Method for determining a state of a load bearing arrangement ( 26 ) comprising a plurality of non-ferromagnetic fiber elements ( 36 ), in the form of at least one strand ( 32 ) are arranged, as well as a ferromagnetic element ( 38 ) that is twisted with the strand such that a physical property of the ferromagnetic element varies as a function of stress on at least some of the non-ferromagnetic fiber elements, the method comprising the steps of: detecting changes in the physical state of the ferromagnetic element a length of the assembly; and determining a state of at least some of the non-ferromagnetic fiber elements using the detected changes. Method according to claim 1, which comprises determining a number of breaks in the ferromagnetic element ( 38 ) includes. Method according to claim 2, which is the preceding one Determination of a belt condition index and determination of a belt condition index ratio between the detected number of breaks and the belt condition index includes. The method of claim 3, wherein the belt state index is based on a number of breaks in the ferromagnetic element ( 38 ) within a selected range of the length of the array ( 26 ) is based on the determined stress conditions.
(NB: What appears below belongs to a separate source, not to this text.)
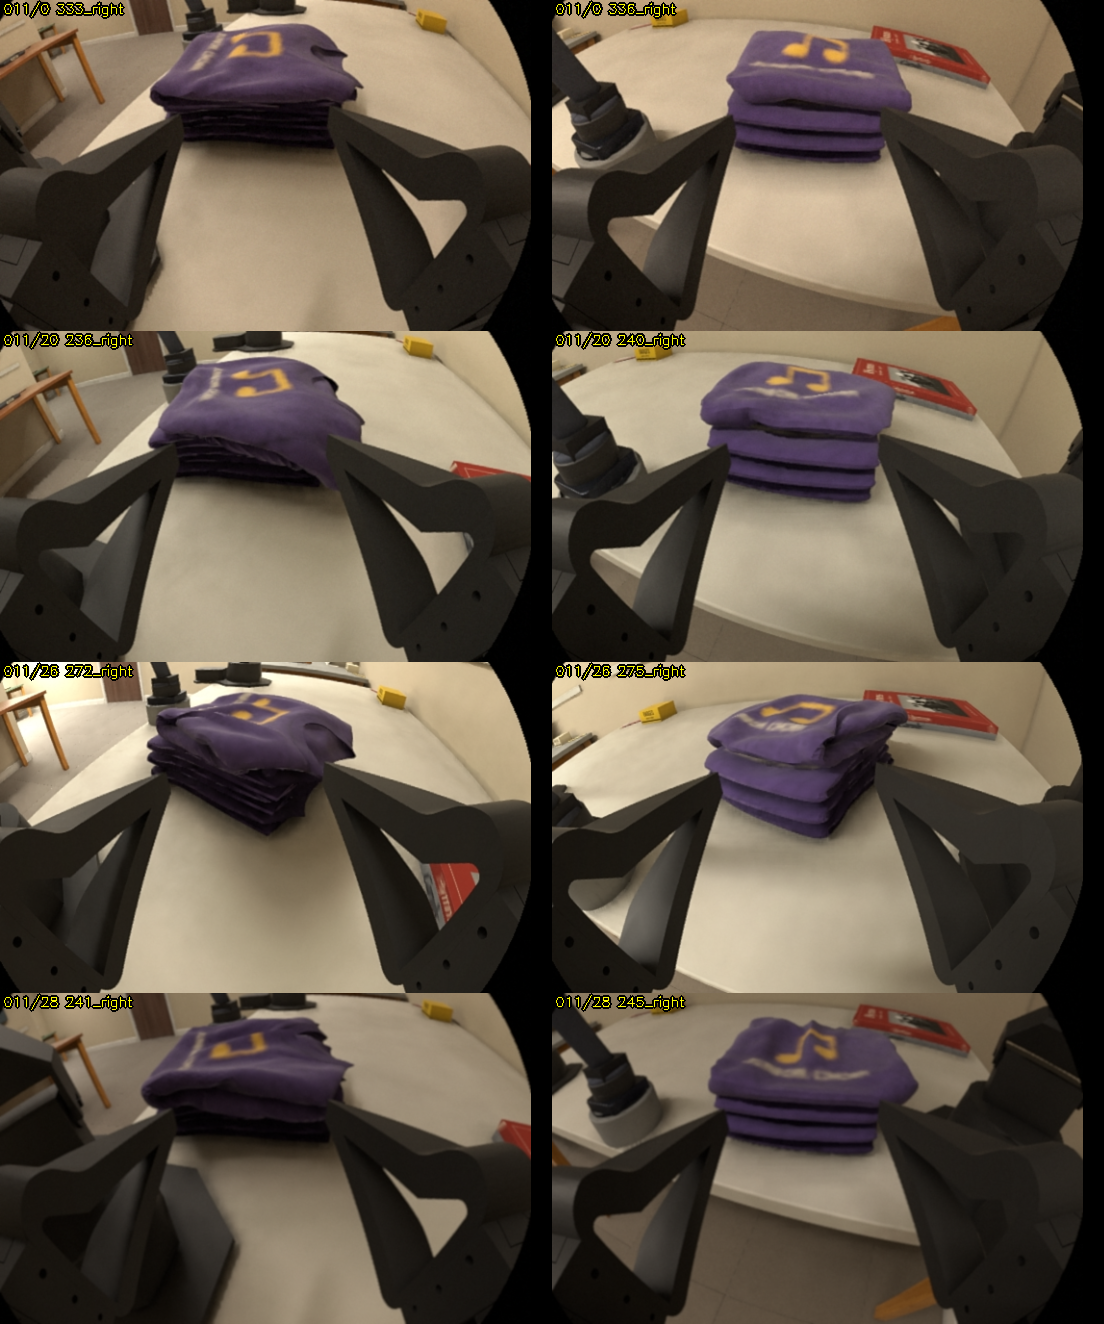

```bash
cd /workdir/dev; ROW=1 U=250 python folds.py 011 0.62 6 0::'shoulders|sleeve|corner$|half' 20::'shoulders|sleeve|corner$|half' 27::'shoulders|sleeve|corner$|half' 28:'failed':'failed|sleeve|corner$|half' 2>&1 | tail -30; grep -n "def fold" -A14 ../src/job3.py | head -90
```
Method according to one of the preceding claims, wherein the ferromagnetic element ( 38 ) as part of the strand ( 32 ) and the step of determining a condition includes determining the response to stress. Method according to one of the preceding claims, wherein the ferromagnetic element ( 38 ) is placed in a generally helical pattern. Method according to one of the preceding claims, wherein the step to notice changes the finding a number of changes includes and the condition using the detected number is detected.